Force-sensing touch technology developed by Apple Inc.

Force Touch is a haptic pressure-sensing technology developed by Apple Inc. that enables trackpads and touchscreens to sense the amount of force being applied to their surfaces. Software that uses Force Touch can distinguish between various levels of force for user interaction purposes. Force Touch was first unveiled on September 9, 2014, during the introduction of Apple Watch. Starting with the Apple Watch, Force Touch has been incorporated into many Apple products, including MacBooks and the Magic Trackpad 2.

Older iPhones have a similar technology known as 3D Touch. The technology brings usability enhancements to the software by offering a third dimension to accept input. Users can apply a force on the input surface to interact with the displayed content in a way that a normal touch would not. 3D Touch enables software features such as pressing hard to access a shortcut menu for an app, and pressing hard on a website link to show a preview of the web page.

3D Touch has three settings for input sensitivity. This enables users to customize a preference of light, medium, or firm press on the iPhone's screen. 3D Touch gives a continuous pressure reading to software that is running on the phone. Force Touch on the other hand, gives only two layers of interaction: A normal click and a force click. Apple's haptic engine called the Taptic Engine resides in these devices, which houses a linear actuator producing vibratory effects as feedback. Apple enabled application developers to leverage the pressure sensitivity of trackpads and touchscreens into their own apps. 3D Touch was discontinued with the iPhone 11 and onwards.

Haptic Touch is a software feature on the iPhone XR (but not the iPhone XS) and later iPhone models that serves to replace the functionality that 3D Touch had. The touchscreen no longer has a pressure sensitive layer, so the software waits for a long-press to activate certain features instead (for elements that don't already have a long press action assigned). This feature was added to the iPhone SE (1st generation) and iPod Touch (7th generation) with the iOS 13 update and to any iPad capable of running iPadOS 13.

As of watchOS 7, Force Touch is discontinued on all subsequent Apple Watches, and only Haptic Touch is recognized.

==User functionality==
Force Touch on Macs is used to access a variety of features.

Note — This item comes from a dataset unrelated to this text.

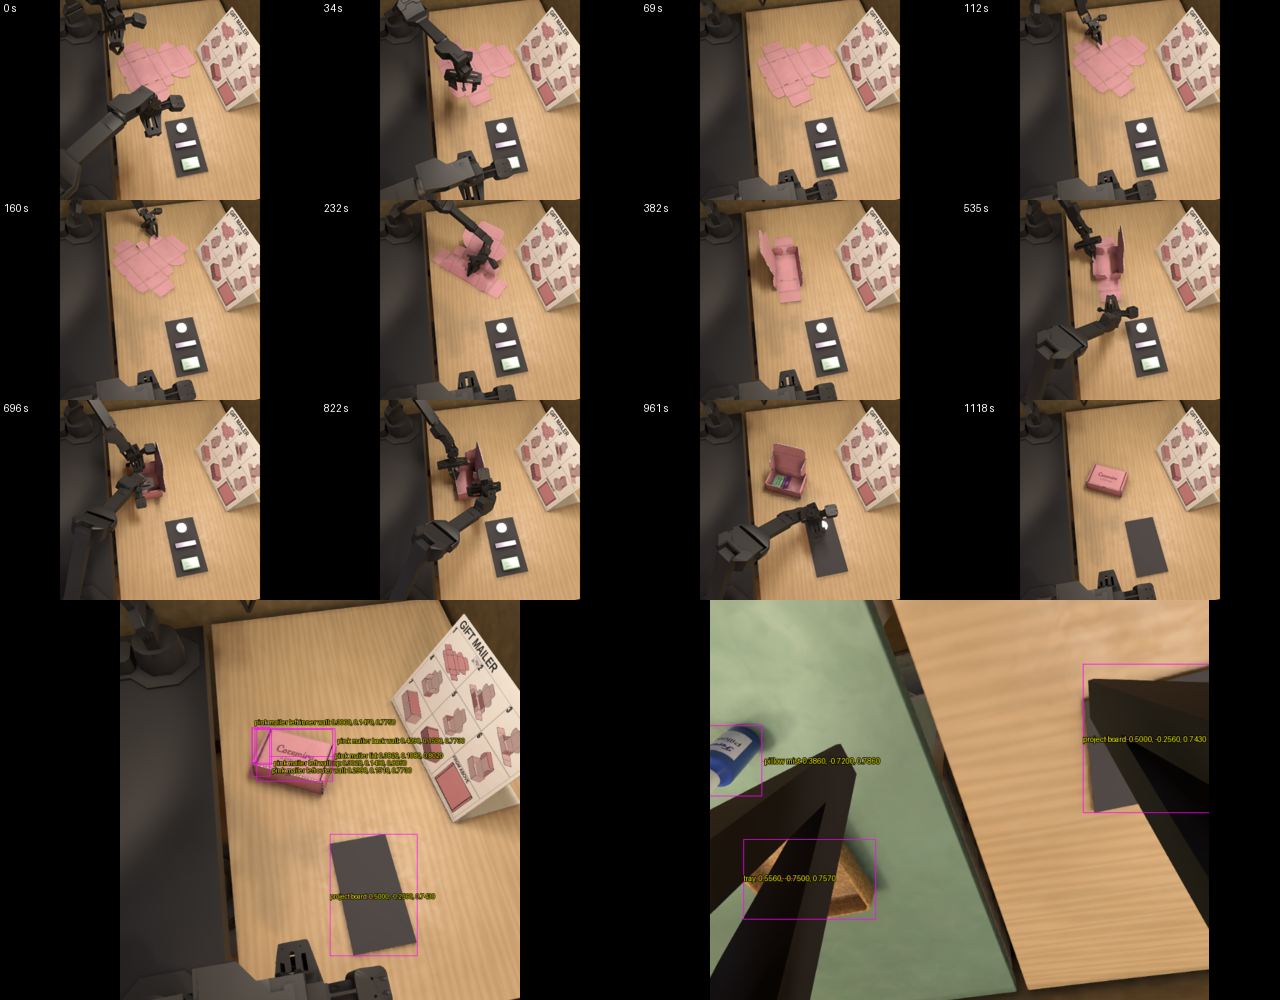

A few notable ones are:

- Look up text to show more information from Dictionary, Wikipedia, etc.
- Show an Apple Maps preview of an address location.
- Add dates and events to Calendar.
- Preview details of website links, flight numbers, tracking numbers and events.
- Accelerate fast-forwarding and rewinding on QuickTime and iMovie using variable pressure.

3D Touch on iPhones was used to access features such as:

- Quick Actions allow users to access shortcuts, many right from the Home screen.
- Peek and Pop allows users to preview content and take actions on it, without having to open it. Pressing further, the user can pop into the content in the app.
- Pressure Sensitivity allows creative apps to take advantage of the pressure-sensing display, for varying line thickness or giving a brush a changing style.
- Holding down to: preview Live Photos; open the App Switcher (iPhone 6s, 6s Plus, 7, 7 Plus, 8, and 8 Plus only); etc.
- Pressing down on the keyboard displays a cursor which can be moved in two dimensions. Pressing again enters selection mode.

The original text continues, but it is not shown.